April 5, 2015 Stephanie Skaff
Photo: Public Domain Archive / Sidney Living Museums

Photo: Public Domain Archive / Sidney Living Museums

 

The nineteenth of May was kind to Kansas, weather-wise. Sweet Ada Fisher went out walking, digging the heels of her boots into the moist earth, wandering but not alone, never alone, always accompanied by ghosts. Ada knew ghosts and she took orders from them. Glancing right, she’d smile, tuck her ear toward the open air atop her shoulder and listen to the unnamed, the unseen, until she had a reason to move or a reason to speak. Till then she was still as a post and just as quiet.

That same day turned unkind to Ada, who had never been a mother, despite always wanting to be. Upon seeing a baby alone on a clapboard porch while out walking, she was ordered by her ghosts to seize it for her own. Ada wrapped the baby in a blanket and held it in her arms. She believed with all her might that it was her very own womb that carried this baby into being.

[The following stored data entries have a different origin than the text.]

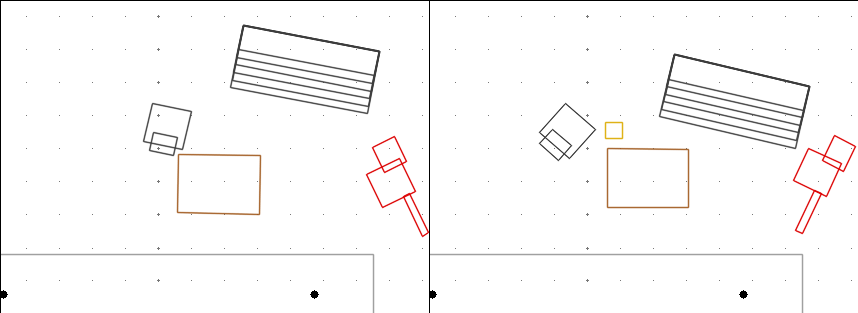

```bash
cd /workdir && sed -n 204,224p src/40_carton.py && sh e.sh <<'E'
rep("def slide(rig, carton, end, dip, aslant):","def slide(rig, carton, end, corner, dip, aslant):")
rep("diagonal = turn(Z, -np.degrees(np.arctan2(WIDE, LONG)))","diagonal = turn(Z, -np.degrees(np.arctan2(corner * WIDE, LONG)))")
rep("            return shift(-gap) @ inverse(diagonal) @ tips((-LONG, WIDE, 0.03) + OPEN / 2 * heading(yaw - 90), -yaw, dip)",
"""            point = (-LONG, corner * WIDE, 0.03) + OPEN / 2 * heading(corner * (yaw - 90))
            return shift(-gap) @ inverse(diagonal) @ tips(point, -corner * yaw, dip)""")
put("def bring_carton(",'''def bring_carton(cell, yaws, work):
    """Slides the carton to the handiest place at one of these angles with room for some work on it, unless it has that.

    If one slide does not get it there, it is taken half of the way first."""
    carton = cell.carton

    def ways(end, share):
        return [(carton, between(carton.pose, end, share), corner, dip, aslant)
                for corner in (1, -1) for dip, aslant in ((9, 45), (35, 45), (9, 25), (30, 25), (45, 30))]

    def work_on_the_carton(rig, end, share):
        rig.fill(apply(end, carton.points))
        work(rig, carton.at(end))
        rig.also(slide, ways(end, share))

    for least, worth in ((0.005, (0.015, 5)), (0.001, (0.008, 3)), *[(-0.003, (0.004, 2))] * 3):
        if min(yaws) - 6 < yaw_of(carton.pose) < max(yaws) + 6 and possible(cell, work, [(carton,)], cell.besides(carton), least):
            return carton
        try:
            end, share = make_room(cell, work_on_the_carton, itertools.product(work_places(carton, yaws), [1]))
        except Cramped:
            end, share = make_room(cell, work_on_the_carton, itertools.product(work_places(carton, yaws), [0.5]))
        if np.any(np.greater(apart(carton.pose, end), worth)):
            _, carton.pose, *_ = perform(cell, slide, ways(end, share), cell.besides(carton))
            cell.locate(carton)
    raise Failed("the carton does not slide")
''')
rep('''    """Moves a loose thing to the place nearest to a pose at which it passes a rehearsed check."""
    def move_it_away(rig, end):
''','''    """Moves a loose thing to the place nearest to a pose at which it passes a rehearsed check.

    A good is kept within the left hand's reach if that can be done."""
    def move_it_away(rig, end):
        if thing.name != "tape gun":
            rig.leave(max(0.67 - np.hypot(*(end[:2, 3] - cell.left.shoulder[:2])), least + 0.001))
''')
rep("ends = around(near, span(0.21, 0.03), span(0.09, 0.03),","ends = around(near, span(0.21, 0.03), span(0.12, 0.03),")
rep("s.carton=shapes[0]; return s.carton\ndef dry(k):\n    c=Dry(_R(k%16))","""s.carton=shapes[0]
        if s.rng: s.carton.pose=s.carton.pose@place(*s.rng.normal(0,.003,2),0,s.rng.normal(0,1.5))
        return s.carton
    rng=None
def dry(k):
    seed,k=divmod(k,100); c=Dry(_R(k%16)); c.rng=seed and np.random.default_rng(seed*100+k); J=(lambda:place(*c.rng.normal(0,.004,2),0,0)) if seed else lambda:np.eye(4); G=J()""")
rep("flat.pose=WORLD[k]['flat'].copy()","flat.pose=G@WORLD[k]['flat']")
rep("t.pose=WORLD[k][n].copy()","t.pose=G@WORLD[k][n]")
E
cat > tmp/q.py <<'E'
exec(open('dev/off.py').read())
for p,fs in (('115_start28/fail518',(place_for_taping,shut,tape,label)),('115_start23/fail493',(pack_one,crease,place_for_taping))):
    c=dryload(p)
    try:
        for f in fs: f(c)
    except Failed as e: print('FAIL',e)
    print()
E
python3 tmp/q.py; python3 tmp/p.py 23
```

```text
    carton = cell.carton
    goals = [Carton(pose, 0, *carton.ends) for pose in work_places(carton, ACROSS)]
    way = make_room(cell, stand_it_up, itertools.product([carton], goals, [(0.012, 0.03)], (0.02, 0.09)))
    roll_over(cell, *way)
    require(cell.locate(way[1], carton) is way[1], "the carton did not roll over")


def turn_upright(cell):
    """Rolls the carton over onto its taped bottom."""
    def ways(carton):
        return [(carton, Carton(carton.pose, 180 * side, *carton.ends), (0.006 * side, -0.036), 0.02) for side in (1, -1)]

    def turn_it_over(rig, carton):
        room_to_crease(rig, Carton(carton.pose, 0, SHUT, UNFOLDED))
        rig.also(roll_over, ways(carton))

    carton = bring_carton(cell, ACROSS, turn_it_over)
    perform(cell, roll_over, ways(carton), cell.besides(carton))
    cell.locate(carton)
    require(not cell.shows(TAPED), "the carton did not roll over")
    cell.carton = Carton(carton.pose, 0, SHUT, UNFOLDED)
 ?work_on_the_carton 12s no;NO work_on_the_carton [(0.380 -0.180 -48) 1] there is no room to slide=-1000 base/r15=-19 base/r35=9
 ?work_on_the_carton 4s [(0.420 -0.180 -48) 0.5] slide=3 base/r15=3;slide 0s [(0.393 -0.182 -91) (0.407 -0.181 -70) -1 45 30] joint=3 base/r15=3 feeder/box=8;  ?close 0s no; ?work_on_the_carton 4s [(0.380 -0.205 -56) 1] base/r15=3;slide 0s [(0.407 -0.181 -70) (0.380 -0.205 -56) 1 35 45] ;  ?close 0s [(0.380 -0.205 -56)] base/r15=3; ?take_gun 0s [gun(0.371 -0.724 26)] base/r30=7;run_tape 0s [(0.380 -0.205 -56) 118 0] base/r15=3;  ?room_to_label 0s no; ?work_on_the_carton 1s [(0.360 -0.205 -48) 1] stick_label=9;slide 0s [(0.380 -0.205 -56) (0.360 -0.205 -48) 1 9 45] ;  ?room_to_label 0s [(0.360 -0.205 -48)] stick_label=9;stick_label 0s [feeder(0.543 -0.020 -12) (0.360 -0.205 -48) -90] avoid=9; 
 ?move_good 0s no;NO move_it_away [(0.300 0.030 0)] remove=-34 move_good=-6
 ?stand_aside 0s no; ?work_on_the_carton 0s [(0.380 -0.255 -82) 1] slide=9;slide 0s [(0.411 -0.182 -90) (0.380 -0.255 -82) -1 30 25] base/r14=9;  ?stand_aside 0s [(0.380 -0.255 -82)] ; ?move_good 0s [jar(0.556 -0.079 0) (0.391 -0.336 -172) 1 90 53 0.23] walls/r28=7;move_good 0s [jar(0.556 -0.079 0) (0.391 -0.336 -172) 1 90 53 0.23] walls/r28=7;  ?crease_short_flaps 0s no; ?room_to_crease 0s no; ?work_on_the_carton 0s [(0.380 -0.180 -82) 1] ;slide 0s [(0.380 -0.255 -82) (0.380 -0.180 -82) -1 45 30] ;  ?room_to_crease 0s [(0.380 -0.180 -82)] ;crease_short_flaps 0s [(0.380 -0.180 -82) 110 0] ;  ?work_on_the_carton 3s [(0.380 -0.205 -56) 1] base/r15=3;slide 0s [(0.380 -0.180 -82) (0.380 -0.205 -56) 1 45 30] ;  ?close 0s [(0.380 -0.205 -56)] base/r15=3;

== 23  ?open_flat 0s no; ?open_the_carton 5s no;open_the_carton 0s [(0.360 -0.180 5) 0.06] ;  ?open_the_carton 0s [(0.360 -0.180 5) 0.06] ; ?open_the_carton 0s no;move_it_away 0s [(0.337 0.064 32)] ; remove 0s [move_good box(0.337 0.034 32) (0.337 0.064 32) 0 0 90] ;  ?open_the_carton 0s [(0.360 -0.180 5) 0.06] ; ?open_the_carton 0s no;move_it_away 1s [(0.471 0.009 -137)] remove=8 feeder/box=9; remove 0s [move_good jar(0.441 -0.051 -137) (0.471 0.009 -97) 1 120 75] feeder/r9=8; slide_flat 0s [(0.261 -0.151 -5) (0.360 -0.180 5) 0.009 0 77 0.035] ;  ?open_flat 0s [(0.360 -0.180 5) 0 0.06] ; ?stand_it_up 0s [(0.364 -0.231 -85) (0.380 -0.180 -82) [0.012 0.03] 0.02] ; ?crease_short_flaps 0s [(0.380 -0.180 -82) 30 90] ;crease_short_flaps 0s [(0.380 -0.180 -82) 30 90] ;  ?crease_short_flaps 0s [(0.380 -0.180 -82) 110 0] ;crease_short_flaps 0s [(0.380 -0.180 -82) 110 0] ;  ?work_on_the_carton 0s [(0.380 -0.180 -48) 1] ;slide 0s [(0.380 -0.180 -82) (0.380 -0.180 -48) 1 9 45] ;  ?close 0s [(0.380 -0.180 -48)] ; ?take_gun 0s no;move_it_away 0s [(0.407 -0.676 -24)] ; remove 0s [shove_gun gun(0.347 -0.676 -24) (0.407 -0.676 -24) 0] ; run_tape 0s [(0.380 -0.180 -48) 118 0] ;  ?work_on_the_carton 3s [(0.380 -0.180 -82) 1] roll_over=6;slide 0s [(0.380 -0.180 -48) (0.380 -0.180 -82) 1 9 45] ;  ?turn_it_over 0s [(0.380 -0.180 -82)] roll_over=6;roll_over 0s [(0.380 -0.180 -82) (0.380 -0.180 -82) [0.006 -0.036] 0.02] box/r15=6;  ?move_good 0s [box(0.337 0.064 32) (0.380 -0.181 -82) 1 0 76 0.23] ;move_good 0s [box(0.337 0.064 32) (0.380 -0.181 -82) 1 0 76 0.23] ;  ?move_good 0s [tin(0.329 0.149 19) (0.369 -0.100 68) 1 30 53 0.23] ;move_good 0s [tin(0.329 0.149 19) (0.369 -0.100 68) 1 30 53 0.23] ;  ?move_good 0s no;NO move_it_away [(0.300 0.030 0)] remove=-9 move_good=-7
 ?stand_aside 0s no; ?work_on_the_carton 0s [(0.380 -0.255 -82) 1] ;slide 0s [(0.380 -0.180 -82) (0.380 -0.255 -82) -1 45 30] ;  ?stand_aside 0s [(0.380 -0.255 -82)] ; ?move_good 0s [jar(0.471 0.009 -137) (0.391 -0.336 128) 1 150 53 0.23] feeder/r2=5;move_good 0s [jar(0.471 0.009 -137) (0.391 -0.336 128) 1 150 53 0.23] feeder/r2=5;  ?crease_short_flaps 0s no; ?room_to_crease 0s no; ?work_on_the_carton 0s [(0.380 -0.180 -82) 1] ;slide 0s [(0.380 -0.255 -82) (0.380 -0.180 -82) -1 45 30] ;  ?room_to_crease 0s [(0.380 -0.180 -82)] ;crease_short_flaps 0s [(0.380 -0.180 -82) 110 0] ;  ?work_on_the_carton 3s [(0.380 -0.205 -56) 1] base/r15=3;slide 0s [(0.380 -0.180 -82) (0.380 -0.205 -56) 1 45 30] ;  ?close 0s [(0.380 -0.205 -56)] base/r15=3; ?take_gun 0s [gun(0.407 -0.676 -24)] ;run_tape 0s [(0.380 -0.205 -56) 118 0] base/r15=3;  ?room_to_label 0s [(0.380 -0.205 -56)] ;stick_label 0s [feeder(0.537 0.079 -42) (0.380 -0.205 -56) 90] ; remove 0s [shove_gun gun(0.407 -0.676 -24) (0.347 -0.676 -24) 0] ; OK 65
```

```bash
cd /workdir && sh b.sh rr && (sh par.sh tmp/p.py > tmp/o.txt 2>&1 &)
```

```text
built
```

Only hours after she had brought the baby home and fed it cow’s milk; after she had tied a ribbon around its big toe for the baby to reach down and play with; and after Ada had rocked the baby to sleep, the Treece, Kansas police, Girl Scouts and Boy Scouts came knocking on her door, searching for the missing baby.

Ada had nothing to hide. She opened the door for them with the baby straightaway in her arms. They asked her if this was her baby and she said yes. They asked her for the name of the baby and she said Eleanor. They asked if the father of the baby was at home. There is no father, she said. Gone and left, they asked. Never was here, she said. 

I won’t go calmly, I heard her say as the police took the baby away from her. She screamed, and the police put a potion onto a rag for her to sniff in order to get her into the buggy.

The legal punishment for Ada was lenient, but it’s true that whatever darkness had taken her over before she met the baby has only gripped a stronger hold on her since that day. She no longer walks the path by her house. She picks grasshoppers from her yard and saves them in postal envelopes. She doesn’t look in the direction of neighboring children. She keeps her head toward the ground most of the time. But even if she is a grown woman with an infantile mind, the neighbors call her Sweet Ada Fisher because she is first and foremost a kindhearted soul, meaning no harm. She only wants a baby of her own, and that kind of want can produce darkness in a woman.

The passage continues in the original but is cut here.